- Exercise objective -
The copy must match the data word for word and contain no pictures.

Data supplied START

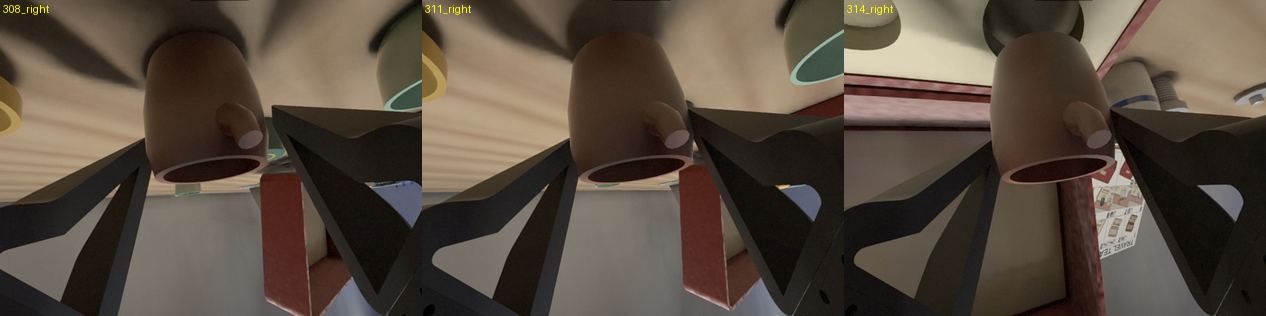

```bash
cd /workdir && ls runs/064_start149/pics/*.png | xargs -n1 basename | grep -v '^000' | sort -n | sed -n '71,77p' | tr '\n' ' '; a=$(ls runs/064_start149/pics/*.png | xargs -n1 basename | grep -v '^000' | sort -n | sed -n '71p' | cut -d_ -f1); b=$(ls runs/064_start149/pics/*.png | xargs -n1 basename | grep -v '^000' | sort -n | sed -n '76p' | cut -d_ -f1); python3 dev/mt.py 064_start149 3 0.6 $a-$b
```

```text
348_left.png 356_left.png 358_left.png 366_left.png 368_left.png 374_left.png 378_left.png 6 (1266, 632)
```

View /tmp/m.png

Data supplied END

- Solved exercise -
```bash
cd /workdir && ls runs/064_start149/pics/*.png | xargs -n1 basename | grep -v '^000' | sort -n | sed -n '71,77p' | tr '\n' ' '; a=$(ls runs/064_start149/pics/*.png | xargs -n1 basename | grep -v '^000' | sort -n | sed -n '71p' | cut -d_ -f1); b=$(ls runs/064_start149/pics/*.png | xargs -n1 basename | grep -v '^000' | sort -n | sed -n '76p' | cut -d_ -f1); python3 dev/mt.py 064_start149 3 0.6 $a-$b
```

```text
348_left.png 356_left.png 358_left.png 366_left.png 368_left.png 374_left.png 378_left.png 6 (1266, 632)
```

View /tmp/m.png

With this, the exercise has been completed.